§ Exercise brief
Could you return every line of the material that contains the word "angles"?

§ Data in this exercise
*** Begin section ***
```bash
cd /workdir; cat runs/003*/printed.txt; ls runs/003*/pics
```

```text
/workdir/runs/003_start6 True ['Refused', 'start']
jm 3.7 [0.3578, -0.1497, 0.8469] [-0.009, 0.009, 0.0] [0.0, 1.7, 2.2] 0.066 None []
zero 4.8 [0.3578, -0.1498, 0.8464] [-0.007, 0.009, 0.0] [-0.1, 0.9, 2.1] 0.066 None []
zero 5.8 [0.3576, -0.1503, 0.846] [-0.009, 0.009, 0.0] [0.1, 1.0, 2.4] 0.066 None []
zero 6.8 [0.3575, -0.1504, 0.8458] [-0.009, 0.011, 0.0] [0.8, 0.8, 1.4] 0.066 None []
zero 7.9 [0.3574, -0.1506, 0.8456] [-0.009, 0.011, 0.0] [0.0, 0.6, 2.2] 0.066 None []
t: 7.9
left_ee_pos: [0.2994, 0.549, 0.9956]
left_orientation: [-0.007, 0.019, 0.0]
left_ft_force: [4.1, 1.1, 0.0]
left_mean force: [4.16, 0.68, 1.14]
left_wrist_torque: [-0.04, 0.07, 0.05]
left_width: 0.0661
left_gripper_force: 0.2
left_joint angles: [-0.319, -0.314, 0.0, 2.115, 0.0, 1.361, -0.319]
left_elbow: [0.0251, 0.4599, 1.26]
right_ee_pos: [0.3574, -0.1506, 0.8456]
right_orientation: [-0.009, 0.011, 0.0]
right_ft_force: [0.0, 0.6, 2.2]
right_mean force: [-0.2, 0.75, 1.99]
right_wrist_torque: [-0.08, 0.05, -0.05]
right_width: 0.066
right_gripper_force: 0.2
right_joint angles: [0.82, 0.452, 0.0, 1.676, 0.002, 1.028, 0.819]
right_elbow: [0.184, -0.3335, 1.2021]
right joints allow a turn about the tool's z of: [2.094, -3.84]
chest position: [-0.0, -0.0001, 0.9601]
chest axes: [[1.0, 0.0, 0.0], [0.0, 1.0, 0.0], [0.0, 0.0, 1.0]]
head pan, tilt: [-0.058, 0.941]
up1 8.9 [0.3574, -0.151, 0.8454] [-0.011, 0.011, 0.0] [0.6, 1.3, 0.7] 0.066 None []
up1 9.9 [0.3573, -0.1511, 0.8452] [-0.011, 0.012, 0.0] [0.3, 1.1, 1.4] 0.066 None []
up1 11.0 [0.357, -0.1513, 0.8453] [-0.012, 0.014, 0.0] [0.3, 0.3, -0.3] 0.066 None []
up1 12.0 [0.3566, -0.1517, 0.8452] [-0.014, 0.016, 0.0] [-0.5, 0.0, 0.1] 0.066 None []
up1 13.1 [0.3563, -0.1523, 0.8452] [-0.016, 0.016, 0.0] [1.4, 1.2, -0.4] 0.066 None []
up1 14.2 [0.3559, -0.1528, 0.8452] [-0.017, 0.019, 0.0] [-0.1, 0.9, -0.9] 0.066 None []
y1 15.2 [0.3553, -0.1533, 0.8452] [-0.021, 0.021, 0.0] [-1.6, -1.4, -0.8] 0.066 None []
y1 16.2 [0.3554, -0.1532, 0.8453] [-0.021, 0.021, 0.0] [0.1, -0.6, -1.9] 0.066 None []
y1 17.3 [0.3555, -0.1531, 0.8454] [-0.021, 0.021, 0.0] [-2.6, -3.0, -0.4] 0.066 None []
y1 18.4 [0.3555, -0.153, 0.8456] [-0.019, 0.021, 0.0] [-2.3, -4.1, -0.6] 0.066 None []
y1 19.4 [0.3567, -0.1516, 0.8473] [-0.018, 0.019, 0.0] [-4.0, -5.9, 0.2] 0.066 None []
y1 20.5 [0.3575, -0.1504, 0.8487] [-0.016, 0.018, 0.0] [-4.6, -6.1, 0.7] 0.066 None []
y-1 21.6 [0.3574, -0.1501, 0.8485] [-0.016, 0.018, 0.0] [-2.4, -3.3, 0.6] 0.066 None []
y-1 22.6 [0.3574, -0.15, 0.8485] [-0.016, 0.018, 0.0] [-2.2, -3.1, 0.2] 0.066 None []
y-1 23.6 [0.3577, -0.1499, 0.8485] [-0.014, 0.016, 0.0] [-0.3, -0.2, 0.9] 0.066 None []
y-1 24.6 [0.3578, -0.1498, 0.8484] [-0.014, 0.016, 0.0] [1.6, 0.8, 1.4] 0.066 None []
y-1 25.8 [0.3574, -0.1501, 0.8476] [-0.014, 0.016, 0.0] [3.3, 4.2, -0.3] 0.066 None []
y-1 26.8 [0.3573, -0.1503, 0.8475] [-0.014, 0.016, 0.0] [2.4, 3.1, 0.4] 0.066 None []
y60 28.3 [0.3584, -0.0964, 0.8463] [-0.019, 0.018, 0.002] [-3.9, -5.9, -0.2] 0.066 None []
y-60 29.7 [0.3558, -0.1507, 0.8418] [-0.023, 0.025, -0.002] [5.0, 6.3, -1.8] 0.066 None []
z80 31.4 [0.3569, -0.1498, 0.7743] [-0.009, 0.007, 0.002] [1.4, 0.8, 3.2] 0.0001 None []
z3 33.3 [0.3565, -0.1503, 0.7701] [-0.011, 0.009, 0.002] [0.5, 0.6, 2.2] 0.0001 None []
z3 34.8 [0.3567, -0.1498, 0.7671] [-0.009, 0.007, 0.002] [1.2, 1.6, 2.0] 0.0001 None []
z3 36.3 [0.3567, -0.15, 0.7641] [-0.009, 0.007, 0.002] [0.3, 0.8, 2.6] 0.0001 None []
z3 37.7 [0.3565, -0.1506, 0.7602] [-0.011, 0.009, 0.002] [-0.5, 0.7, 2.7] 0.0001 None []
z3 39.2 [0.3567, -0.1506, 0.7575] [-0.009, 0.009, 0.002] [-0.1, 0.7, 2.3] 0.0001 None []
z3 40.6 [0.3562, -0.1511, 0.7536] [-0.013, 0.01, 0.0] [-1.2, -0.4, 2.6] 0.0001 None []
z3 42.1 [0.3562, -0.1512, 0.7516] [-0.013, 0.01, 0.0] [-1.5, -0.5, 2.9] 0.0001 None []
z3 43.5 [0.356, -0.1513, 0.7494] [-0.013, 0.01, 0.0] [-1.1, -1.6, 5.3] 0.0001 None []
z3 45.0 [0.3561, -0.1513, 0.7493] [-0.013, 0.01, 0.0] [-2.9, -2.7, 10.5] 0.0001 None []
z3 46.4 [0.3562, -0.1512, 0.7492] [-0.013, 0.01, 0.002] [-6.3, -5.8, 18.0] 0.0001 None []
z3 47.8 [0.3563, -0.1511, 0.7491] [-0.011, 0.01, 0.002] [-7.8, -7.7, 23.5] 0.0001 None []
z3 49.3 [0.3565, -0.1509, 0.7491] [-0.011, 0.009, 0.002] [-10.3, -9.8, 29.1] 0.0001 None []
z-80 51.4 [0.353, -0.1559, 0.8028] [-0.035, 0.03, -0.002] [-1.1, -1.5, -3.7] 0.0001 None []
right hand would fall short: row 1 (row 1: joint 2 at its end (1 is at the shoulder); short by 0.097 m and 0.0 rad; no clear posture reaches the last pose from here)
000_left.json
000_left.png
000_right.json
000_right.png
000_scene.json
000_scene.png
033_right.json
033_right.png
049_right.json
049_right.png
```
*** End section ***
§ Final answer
left_joint angles: [-0.319, -0.314, 0.0, 2.115, 0.0, 1.361, -0.319]
right_joint angles: [0.82, 0.452, 0.0, 1.676, 0.002, 1.028, 0.819]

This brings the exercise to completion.